For the first time, she seemed entirely sincere.  “Don’t ask me if you don’t really want to know.”

He waited for a smile.

No smile.

“No, really, I want to know.”

“Bennington, here’s where fiction is much better than real life.  By meeting me, the Duchess of Doggerel, you realize that being a Republican ain’t all that it’s cracked up to be, that the system’s played you for chump.  Thanks to unregulated markets, you’re out of a job – I’m guessing insurance, something like that – and that you own a condo whose equity has deflated in this housing meltdown like a post parade Macy’s Day Snoopy.  And, look, don’t take this personally – I see your ex as a – forgive me – as a vapid, spoiled woman who color codes her to-do list.  In other words, boring.  You realize after our chance meeting that there’s more to life, that ultimately your ex is small-minded, materialistic, so you end up being a so-called developing character, which makes the story much cooler.”

“Damn,” Bennington said smiling goofily, “You’re good.  You about got Amy nailed.”

“But seriously, Bennington, that’s not how real life works.  It’s too big of a change in too short of a time.  Even the Duchess’s charismatic personality can’t undo a quarter century of Republicanism in twenty minutes.”

“Wait,” Bennington said.  “How did you know I was a Republican?  I’m thinking seriously about voting for Obama.”

“What’s this?  The end of Perry Mason?  Look, Bennington, puh-lease. You winced when I toasted Obama; your name is Bennington; you don’t like to be called Benny; and you’re wearing a polo shirt and khakis for godssake.  Case closed.   But, let’s forget all of this mumbo jumbo and go out and have a good time, okay?  You up for an early dinner?  My treat. Look, I like you Benny.  If I didn’t, I’d drop you like a bank stock.”

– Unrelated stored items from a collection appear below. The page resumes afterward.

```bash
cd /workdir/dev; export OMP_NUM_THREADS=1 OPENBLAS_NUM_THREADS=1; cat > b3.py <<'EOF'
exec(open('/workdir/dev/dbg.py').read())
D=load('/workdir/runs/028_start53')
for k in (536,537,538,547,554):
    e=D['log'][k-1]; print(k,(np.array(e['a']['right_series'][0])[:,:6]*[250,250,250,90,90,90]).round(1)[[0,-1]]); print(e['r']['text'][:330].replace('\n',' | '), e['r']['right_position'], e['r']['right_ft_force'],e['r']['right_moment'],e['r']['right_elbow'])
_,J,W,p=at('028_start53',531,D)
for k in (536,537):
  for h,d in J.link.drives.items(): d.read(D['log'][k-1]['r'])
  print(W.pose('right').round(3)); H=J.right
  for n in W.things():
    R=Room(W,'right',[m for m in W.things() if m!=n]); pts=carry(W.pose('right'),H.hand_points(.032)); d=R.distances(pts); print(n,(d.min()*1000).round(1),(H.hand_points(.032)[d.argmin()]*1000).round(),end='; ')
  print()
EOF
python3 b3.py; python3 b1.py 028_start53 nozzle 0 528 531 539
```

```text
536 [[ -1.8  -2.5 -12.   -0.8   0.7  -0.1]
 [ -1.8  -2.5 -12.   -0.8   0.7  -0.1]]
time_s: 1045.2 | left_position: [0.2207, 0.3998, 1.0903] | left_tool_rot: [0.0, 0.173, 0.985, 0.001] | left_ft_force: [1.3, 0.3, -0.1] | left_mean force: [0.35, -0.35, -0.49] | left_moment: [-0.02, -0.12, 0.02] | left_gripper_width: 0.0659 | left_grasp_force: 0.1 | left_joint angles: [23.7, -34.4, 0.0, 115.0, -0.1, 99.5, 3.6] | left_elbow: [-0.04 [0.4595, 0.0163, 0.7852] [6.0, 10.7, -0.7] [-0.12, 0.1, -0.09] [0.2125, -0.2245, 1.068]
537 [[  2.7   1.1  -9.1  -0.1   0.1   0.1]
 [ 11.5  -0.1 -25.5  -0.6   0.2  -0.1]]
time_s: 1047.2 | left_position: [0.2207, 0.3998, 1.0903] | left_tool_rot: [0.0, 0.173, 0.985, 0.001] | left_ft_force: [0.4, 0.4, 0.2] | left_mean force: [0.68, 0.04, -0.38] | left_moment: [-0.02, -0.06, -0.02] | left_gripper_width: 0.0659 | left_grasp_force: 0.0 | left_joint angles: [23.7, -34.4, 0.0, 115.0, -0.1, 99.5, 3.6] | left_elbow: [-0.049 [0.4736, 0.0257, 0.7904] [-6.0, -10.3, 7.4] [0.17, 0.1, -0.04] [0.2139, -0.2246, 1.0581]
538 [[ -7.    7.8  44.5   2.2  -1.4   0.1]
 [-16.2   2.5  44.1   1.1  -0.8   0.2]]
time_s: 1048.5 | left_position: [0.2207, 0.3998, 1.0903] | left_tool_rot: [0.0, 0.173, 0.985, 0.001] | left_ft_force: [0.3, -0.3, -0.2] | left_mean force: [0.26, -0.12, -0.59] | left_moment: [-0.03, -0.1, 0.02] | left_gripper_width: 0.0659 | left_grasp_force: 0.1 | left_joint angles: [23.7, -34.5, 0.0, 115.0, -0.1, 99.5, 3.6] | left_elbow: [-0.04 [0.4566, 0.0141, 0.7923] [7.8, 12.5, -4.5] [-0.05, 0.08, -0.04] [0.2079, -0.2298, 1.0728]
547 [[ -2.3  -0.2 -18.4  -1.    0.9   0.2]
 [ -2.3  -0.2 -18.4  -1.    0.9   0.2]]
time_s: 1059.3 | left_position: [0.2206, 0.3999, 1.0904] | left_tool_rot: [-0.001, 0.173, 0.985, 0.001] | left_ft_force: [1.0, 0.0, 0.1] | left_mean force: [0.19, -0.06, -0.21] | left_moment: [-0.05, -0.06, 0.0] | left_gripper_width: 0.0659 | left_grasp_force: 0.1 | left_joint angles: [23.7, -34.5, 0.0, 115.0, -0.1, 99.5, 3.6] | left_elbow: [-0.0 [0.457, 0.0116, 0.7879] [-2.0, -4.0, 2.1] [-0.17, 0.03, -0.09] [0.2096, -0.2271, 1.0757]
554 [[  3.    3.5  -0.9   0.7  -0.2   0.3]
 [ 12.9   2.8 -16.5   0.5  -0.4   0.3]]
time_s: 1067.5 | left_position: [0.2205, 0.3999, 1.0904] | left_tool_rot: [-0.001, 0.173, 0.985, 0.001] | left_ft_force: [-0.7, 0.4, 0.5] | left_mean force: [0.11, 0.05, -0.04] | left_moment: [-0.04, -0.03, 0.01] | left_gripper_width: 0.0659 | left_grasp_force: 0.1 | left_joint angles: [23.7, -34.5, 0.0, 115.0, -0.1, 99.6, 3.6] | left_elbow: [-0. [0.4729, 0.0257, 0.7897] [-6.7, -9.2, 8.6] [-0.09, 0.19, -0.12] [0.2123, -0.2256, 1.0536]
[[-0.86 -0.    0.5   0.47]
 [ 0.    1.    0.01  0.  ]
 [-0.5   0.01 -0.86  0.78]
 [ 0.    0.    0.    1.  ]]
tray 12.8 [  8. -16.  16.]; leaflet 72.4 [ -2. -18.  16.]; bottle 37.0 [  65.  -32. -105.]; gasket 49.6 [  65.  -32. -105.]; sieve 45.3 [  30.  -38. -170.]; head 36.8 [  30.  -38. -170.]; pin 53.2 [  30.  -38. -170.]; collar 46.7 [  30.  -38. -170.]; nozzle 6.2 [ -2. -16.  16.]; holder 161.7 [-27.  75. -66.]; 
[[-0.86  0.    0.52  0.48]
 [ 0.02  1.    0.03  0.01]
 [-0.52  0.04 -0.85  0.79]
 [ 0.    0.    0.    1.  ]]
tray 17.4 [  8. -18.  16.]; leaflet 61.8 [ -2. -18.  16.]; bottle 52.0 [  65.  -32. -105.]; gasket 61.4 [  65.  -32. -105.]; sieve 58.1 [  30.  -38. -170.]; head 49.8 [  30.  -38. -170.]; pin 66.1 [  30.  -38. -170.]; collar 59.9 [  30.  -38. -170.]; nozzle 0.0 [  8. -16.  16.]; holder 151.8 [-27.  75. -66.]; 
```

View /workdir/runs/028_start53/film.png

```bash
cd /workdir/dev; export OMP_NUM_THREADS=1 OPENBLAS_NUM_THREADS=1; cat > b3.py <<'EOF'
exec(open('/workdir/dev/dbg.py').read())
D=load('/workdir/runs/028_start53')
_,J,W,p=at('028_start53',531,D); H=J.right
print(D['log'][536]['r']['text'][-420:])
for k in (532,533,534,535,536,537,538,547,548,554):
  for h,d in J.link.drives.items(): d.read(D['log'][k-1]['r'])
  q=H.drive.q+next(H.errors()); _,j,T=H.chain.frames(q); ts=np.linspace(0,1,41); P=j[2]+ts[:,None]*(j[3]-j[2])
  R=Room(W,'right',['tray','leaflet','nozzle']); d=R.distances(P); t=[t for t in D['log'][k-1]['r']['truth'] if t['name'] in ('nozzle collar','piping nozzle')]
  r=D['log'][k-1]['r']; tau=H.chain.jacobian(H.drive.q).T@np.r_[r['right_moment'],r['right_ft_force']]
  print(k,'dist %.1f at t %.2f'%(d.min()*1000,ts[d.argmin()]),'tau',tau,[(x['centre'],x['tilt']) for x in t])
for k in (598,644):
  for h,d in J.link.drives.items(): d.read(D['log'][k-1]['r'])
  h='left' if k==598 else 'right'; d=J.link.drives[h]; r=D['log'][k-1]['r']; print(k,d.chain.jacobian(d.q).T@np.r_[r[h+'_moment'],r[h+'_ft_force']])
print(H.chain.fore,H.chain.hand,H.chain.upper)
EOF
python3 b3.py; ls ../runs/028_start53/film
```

Bennington looked out beyond the steeples at the river and remembered that daylight savings time was over tonight, that tonight he could turn back the hands of time. A whole extra hour and then the Sabbath to recover and nowhere to go Monday except maybe up to the mountains to see his good friend John Woodmansee.

“Hey Dutch, I like you, too.  You’re a character.”

“No, Benny, you’re the character, remember, and don’t hand me any static.  We’re going to have us a little denouement tonight.  How does Snapper Jack’s sound?”

“Sounds good.”

She downed what was left of her martini.  Pushing her chair back from the table, she stood, flicking her hair away from her eyes and throwing her scarf over her shoulder.  Bennington followed her out into the night.  It wasn’t until they rounded the corner of Vendue and East Bay that he realized that they hadn’t paid.